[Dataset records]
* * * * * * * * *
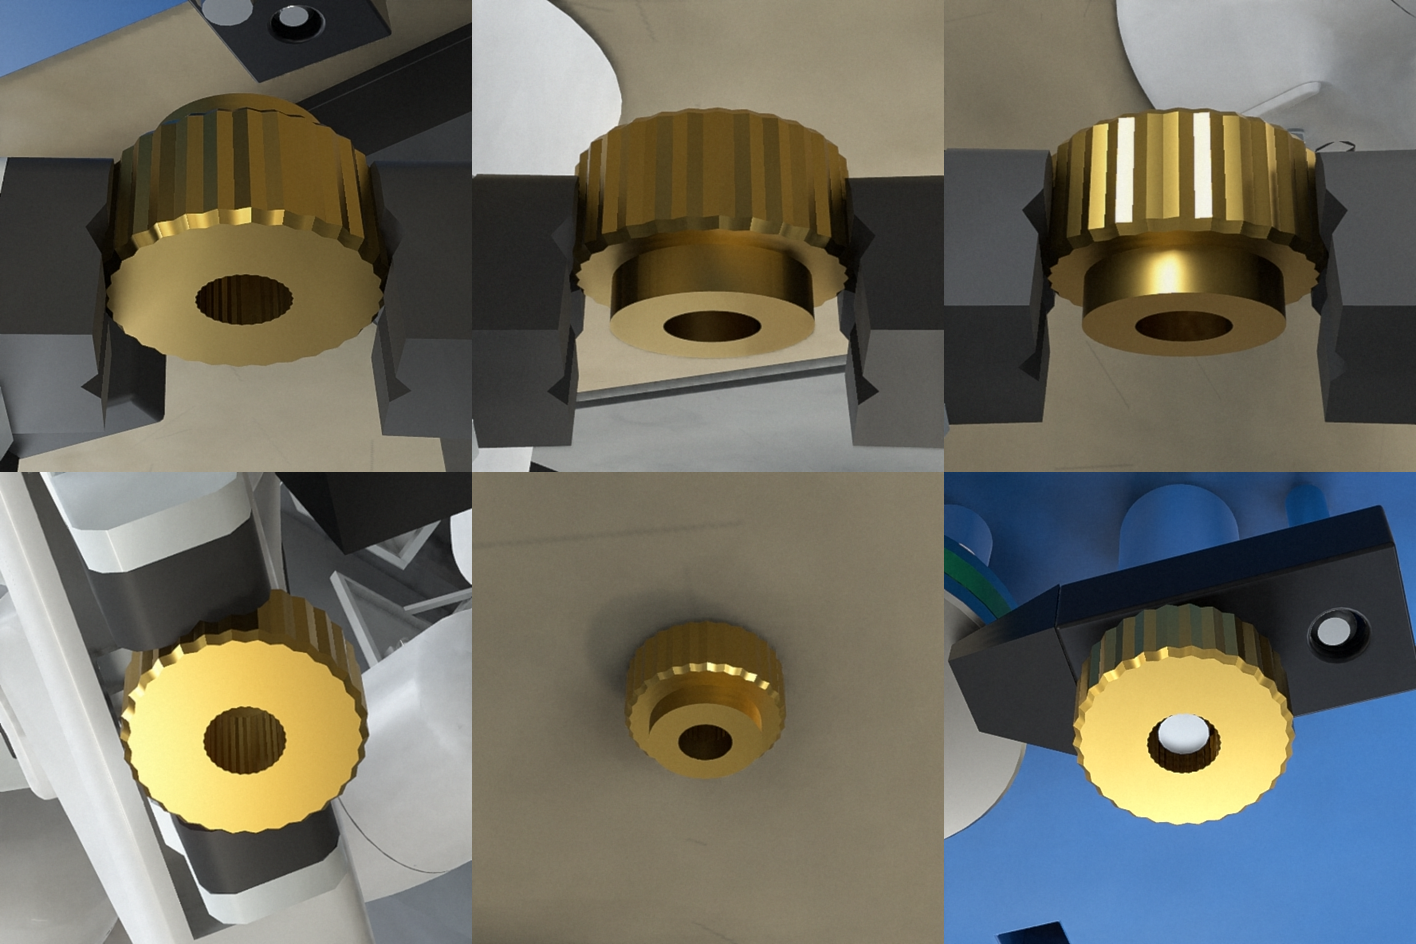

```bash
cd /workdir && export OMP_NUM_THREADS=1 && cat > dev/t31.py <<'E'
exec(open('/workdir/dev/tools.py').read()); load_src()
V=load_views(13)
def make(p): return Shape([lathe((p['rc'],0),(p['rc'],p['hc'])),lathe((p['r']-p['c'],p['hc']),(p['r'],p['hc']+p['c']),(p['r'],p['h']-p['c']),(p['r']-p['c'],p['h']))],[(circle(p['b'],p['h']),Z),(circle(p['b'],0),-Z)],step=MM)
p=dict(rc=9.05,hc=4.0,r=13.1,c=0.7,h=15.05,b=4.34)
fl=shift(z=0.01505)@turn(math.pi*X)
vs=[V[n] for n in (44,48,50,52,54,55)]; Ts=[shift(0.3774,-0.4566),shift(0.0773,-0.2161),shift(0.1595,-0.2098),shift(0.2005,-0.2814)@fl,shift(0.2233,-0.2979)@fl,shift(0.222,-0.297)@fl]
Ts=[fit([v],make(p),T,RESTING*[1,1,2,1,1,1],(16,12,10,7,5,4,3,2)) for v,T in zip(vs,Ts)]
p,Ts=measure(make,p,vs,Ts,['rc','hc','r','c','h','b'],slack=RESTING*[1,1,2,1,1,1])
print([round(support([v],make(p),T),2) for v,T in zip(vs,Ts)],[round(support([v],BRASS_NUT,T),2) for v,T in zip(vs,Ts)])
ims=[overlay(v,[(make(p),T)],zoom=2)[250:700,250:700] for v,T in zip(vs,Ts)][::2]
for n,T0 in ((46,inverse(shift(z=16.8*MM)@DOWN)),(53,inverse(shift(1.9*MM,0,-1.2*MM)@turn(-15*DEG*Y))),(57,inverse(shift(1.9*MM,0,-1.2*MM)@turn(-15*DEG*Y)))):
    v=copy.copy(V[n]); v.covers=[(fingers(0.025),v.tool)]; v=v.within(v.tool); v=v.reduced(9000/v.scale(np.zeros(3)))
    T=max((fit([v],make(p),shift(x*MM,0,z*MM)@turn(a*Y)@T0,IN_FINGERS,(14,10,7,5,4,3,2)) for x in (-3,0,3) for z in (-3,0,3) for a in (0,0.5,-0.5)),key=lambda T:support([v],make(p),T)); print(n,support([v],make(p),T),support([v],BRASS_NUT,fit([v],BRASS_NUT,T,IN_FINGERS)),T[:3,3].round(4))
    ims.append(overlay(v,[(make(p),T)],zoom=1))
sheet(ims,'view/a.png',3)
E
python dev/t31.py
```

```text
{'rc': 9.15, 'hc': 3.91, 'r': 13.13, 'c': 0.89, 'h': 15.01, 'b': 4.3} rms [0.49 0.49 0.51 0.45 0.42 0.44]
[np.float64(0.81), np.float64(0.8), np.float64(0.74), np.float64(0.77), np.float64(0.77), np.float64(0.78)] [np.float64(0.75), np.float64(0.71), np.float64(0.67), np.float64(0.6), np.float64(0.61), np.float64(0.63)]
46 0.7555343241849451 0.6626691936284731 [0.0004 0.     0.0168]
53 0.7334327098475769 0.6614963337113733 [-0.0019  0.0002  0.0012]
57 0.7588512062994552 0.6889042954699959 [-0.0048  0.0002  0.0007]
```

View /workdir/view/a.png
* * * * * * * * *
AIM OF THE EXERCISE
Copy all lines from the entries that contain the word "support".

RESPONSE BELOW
print([round(support([v],make(p),T),2) for v,T in zip(vs,Ts)],[round(support([v],BRASS_NUT,T),2) for v,T in zip(vs,Ts)])
    T=max((fit([v],make(p),shift(x*MM,0,z*MM)@turn(a*Y)@T0,IN_FINGERS,(14,10,7,5,4,3,2)) for x in (-3,0,3) for z in (-3,0,3) for a in (0,0.5,-0.5)),key=lambda T:support([v],make(p),T)); print(n,support([v],make(p),T),support([v],BRASS_NUT,fit([v],BRASS_NUT,T,IN_FINGERS)),T[:3,3].round(4))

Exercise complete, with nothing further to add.